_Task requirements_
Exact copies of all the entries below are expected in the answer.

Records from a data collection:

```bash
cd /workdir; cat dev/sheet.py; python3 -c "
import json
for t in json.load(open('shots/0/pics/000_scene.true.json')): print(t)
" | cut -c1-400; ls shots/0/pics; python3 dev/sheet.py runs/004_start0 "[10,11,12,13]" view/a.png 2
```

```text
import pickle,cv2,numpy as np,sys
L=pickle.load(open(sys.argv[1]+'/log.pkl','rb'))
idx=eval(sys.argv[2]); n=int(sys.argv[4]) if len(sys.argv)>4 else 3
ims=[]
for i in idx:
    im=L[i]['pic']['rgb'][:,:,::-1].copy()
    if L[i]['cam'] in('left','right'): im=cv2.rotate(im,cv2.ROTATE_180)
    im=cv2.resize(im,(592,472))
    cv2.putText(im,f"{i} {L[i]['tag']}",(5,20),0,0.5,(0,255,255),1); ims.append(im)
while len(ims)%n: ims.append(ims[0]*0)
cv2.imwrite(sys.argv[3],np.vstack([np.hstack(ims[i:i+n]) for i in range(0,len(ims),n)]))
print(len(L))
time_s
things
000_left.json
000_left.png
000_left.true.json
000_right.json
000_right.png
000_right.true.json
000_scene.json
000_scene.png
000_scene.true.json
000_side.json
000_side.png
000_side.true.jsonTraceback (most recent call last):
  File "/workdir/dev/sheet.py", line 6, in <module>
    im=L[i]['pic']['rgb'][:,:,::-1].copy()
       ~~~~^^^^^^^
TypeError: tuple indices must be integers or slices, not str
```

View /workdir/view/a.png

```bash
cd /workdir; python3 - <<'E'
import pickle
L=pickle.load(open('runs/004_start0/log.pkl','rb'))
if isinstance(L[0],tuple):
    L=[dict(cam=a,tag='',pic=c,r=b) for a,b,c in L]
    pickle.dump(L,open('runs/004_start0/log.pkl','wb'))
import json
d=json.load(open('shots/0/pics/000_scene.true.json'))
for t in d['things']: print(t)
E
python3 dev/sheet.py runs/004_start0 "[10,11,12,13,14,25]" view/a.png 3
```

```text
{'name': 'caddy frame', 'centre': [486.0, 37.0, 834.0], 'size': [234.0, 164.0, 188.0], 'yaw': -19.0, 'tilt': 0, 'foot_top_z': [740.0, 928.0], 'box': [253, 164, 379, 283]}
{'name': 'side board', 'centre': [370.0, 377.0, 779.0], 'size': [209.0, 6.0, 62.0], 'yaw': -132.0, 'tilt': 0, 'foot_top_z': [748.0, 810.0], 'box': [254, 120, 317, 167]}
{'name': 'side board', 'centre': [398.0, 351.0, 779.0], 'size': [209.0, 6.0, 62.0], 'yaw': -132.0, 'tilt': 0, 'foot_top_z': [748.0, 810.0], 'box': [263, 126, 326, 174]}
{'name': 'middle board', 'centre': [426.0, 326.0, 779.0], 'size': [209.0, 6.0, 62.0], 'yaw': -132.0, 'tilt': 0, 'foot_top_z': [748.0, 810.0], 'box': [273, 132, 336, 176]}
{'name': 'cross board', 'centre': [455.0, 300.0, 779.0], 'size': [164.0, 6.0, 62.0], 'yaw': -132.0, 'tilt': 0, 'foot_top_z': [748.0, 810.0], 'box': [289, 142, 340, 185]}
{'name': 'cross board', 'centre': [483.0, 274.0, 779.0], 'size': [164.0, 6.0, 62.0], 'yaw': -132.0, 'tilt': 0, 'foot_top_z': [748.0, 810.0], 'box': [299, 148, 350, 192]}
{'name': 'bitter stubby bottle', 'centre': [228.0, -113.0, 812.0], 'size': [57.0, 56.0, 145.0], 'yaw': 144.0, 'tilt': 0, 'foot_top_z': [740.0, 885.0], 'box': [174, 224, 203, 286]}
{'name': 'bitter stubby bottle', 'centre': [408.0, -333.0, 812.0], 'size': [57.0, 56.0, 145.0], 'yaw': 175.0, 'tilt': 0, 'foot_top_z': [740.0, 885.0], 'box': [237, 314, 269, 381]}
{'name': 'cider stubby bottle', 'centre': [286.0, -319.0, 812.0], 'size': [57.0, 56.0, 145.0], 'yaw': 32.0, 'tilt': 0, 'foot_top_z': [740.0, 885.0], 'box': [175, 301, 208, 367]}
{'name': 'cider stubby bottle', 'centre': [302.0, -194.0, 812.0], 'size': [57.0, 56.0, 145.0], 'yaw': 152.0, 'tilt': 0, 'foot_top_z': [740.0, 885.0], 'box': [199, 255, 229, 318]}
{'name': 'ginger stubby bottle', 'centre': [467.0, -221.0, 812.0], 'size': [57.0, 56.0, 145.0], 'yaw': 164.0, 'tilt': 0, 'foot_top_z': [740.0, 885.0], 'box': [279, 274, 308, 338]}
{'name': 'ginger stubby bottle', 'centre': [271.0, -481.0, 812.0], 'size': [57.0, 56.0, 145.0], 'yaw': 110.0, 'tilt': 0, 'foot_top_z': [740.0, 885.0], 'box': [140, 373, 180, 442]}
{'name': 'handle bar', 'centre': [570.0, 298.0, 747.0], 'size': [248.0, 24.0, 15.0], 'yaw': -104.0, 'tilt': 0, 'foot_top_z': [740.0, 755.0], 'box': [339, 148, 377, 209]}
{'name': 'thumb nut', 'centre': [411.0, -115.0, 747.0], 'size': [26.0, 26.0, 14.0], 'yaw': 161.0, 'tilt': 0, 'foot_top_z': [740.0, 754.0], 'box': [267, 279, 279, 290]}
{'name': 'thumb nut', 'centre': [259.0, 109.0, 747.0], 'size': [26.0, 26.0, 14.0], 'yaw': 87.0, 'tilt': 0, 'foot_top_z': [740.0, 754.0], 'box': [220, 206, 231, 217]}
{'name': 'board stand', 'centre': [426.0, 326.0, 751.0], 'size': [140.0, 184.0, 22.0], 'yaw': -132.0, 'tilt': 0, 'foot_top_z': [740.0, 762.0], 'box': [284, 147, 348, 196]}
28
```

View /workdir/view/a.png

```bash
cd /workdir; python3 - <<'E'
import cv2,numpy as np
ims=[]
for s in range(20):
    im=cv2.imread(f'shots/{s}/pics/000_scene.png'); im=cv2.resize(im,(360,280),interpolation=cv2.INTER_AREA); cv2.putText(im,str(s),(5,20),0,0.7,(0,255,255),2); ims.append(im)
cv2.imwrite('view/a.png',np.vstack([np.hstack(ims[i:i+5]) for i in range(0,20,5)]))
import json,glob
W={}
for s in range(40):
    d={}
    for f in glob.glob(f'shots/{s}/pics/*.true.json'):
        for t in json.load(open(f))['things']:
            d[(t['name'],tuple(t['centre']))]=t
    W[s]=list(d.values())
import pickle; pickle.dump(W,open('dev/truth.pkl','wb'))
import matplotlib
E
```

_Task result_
```bash
cd /workdir; cat dev/sheet.py; python3 -c "
import json
for t in json.load(open('shots/0/pics/000_scene.true.json')): print(t)
" | cut -c1-400; ls shots/0/pics; python3 dev/sheet.py runs/004_start0 "[10,11,12,13]" view/a.png 2
```

```text
import pickle,cv2,numpy as np,sys
L=pickle.load(open(sys.argv[1]+'/log.pkl','rb'))
idx=eval(sys.argv[2]); n=int(sys.argv[4]) if len(sys.argv)>4 else 3
ims=[]
for i in idx:
    im=L[i]['pic']['rgb'][:,:,::-1].copy()
    if L[i]['cam'] in('left','right'): im=cv2.rotate(im,cv2.ROTATE_180)
    im=cv2.resize(im,(592,472))
    cv2.putText(im,f"{i} {L[i]['tag']}",(5,20),0,0.5,(0,255,255),1); ims.append(im)
while len(ims)%n: ims.append(ims[0]*0)
cv2.imwrite(sys.argv[3],np.vstack([np.hstack(ims[i:i+n]) for i in range(0,len(ims),n)]))
print(len(L))
time_s
things
000_left.json
000_left.png
000_left.true.json
000_right.json
000_right.png
000_right.true.json
000_scene.json
000_scene.png
000_scene.true.json
000_side.json
000_side.png
000_side.true.jsonTraceback (most recent call last):
  File "/workdir/dev/sheet.py", line 6, in <module>
    im=L[i]['pic']['rgb'][:,:,::-1].copy()
       ~~~~^^^^^^^
TypeError: tuple indices must be integers or slices, not str
```

View /workdir/view/a.png

```bash
cd /workdir; python3 - <<'E'
import pickle
L=pickle.load(open('runs/004_start0/log.pkl','rb'))
if isinstance(L[0],tuple):
    L=[dict(cam=a,tag='',pic=c,r=b) for a,b,c in L]
    pickle.dump(L,open('runs/004_start0/log.pkl','wb'))
import json
d=json.load(open('shots/0/pics/000_scene.true.json'))
for t in d['things']: print(t)
E
python3 dev/sheet.py runs/004_start0 "[10,11,12,13,14,25]" view/a.png 3
```

```text
{'name': 'caddy frame', 'centre': [486.0, 37.0, 834.0], 'size': [234.0, 164.0, 188.0], 'yaw': -19.0, 'tilt': 0, 'foot_top_z': [740.0, 928.0], 'box': [253, 164, 379, 283]}
{'name': 'side board', 'centre': [370.0, 377.0, 779.0], 'size': [209.0, 6.0, 62.0], 'yaw': -132.0, 'tilt': 0, 'foot_top_z': [748.0, 810.0], 'box': [254, 120, 317, 167]}
{'name': 'side board', 'centre': [398.0, 351.0, 779.0], 'size': [209.0, 6.0, 62.0], 'yaw': -132.0, 'tilt': 0, 'foot_top_z': [748.0, 810.0], 'box': [263, 126, 326, 174]}
{'name': 'middle board', 'centre': [426.0, 326.0, 779.0], 'size': [209.0, 6.0, 62.0], 'yaw': -132.0, 'tilt': 0, 'foot_top_z': [748.0, 810.0], 'box': [273, 132, 336, 176]}
{'name': 'cross board', 'centre': [455.0, 300.0, 779.0], 'size': [164.0, 6.0, 62.0], 'yaw': -132.0, 'tilt': 0, 'foot_top_z': [748.0, 810.0], 'box': [289, 142, 340, 185]}
{'name': 'cross board', 'centre': [483.0, 274.0, 779.0], 'size': [164.0, 6.0, 62.0], 'yaw': -132.0, 'tilt': 0, 'foot_top_z': [748.0, 810.0], 'box': [299, 148, 350, 192]}
{'name': 'bitter stubby bottle', 'centre': [228.0, -113.0, 812.0], 'size': [57.0, 56.0, 145.0], 'yaw': 144.0, 'tilt': 0, 'foot_top_z': [740.0, 885.0], 'box': [174, 224, 203, 286]}
{'name': 'bitter stubby bottle', 'centre': [408.0, -333.0, 812.0], 'size': [57.0, 56.0, 145.0], 'yaw': 175.0, 'tilt': 0, 'foot_top_z': [740.0, 885.0], 'box': [237, 314, 269, 381]}
{'name': 'cider stubby bottle', 'centre': [286.0, -319.0, 812.0], 'size': [57.0, 56.0, 145.0], 'yaw': 32.0, 'tilt': 0, 'foot_top_z': [740.0, 885.0], 'box': [175, 301, 208, 367]}
{'name': 'cider stubby bottle', 'centre': [302.0, -194.0, 812.0], 'size': [57.0, 56.0, 145.0], 'yaw': 152.0, 'tilt': 0, 'foot_top_z': [740.0, 885.0], 'box': [199, 255, 229, 318]}
{'name': 'ginger stubby bottle', 'centre': [467.0, -221.0, 812.0], 'size': [57.0, 56.0, 145.0], 'yaw': 164.0, 'tilt': 0, 'foot_top_z': [740.0, 885.0], 'box': [279, 274, 308, 338]}
{'name': 'ginger stubby bottle', 'centre': [271.0, -481.0, 812.0], 'size': [57.0, 56.0, 145.0], 'yaw': 110.0, 'tilt': 0, 'foot_top_z': [740.0, 885.0], 'box': [140, 373, 180, 442]}
{'name': 'handle bar', 'centre': [570.0, 298.0, 747.0], 'size': [248.0, 24.0, 15.0], 'yaw': -104.0, 'tilt': 0, 'foot_top_z': [740.0, 755.0], 'box': [339, 148, 377, 209]}
{'name': 'thumb nut', 'centre': [411.0, -115.0, 747.0], 'size': [26.0, 26.0, 14.0], 'yaw': 161.0, 'tilt': 0, 'foot_top_z': [740.0, 754.0], 'box': [267, 279, 279, 290]}
{'name': 'thumb nut', 'centre': [259.0, 109.0, 747.0], 'size': [26.0, 26.0, 14.0], 'yaw': 87.0, 'tilt': 0, 'foot_top_z': [740.0, 754.0], 'box': [220, 206, 231, 217]}
{'name': 'board stand', 'centre': [426.0, 326.0, 751.0], 'size': [140.0, 184.0, 22.0], 'yaw': -132.0, 'tilt': 0, 'foot_top_z': [740.0, 762.0], 'box': [284, 147, 348, 196]}
28
```

View /workdir/view/a.png

```bash
cd /workdir; python3 - <<'E'
import cv2,numpy as np
ims=[]
for s in range(20):
    im=cv2.imread(f'shots/{s}/pics/000_scene.png'); im=cv2.resize(im,(360,280),interpolation=cv2.INTER_AREA); cv2.putText(im,str(s),(5,20),0,0.7,(0,255,255),2); ims.append(im)
cv2.imwrite('view/a.png',np.vstack([np.hstack(ims[i:i+5]) for i in range(0,20,5)]))
import json,glob
W={}
for s in range(40):
    d={}
    for f in glob.glob(f'shots/{s}/pics/*.true.json'):
        for t in json.load(open(f))['things']:
            d[(t['name'],tuple(t['centre']))]=t
    W[s]=list(d.values())
import pickle; pickle.dump(W,open('dev/truth.pkl','wb'))
import matplotlib
E
```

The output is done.